Sunday, February 19, 2012

SENATOR LEVIN PROPOSES GOING AFTER "UNJUSTIFIED" TAX LOOPHOLES

The following excerpt is from the Senator Carl Levin website:

February 7, 2012
“WASHINGTON – Two Senate committee chairmen introduced legislation today to help reduce the budget deficit and pay for important priorities by closing tax loopholes.
Sens. Carl Levin, D-Mich., chairman of the Senate Armed Services Committee and the Senate Permanent Subcommittee on Investigations, and Kent Conrad, D-N.D., chairman of the Senate Budget Committee, introduced the Cut Unjustified Tax Loopholes Act, or CUT Loopholes Act. The bill, S.2075, would crack down on offshore tax abuses, close tax loopholes that encourage corporations to move jobs offshore and end a corporate tax loophole that allows corporations to claim a stock option tax deduction that is greater than the stock option expense shown on their books.

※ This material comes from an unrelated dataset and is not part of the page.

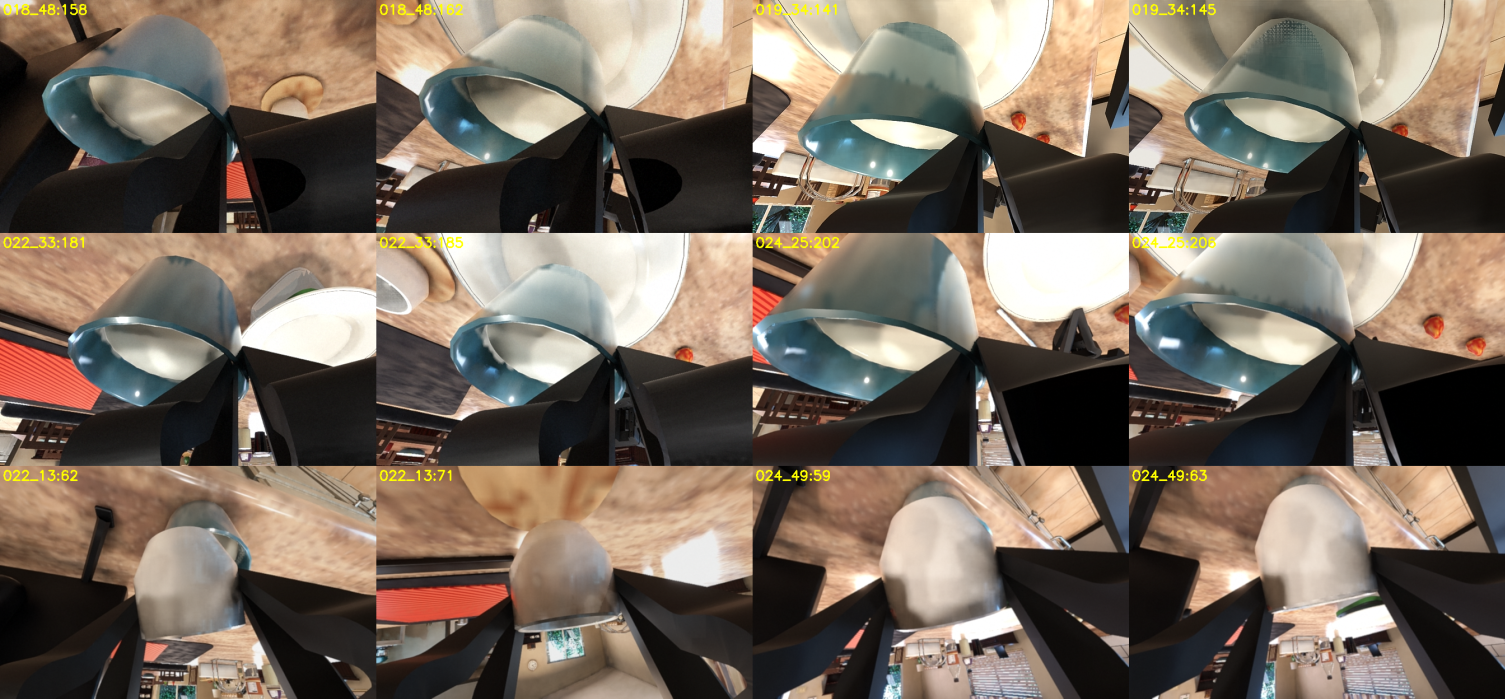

Based on estimates from the Joint Committee on Taxation and the Office of Management & Budget, the CUT Loopholes Act would yield at least $155 billion in deficit reduction over 10 years. That is more than enough to cover the $100 billion cost of a full-year extension of the payroll tax cut, and could contribute to the kind of balanced deficit reduction agreement that the nation needs.

“With federal tax revenue at its lowest level in decades and economists warning that more draconian budget cuts could damage the recovery, it is clear that we can’t achieve significant deficit reduction and meet important priorities by focusing on spending cuts alone,” Levin said. “Many in Congress have refused to consider revenue measures to meet our budget challenges, but there should be bipartisan support for closing these indefensible tax loopholes.”

“The CUT Loopholes Act is a win-win as it promotes tax fairness and it will help reduce the budget deficit,” said Conrad.  “This legislation identifies a series of steps we can take now to end egregious tax loopholes and offshore tax abuses.  The revenue raised by cutting these tax loopholes will reduce the deficit and help pay for pressing domestic needs, such as an extension of the payroll tax cut.  I commend Senator Levin and his Permanent Subcommittee on Investigations for their excellent work identifying and seeking to change unjust tax policies.”

The bill would take steps to close offshore tax havens identified by the Permanent Subcommittee on Investigations. This portion of the bill is based primarily on the Stop Tax Haven Abuse Act, S. 1346, authored by Levin and cosponsored by Conrad and six others. President Obama, as a senator, supported a similar measure. Among other measures, the bill would:

Give Treasury authority to take tough new actions to combat tax haven banks and tax haven jurisdictions that help U.S. clients hide assets and dodge U.S. taxes.
Stop offshore corporations that are managed from the United States from claiming foreign status and thereby dodging taxes on their non-U.S. income.
Eliminate tax incentives for moving U.S. jobs offshore and transferring intellectual property offshore.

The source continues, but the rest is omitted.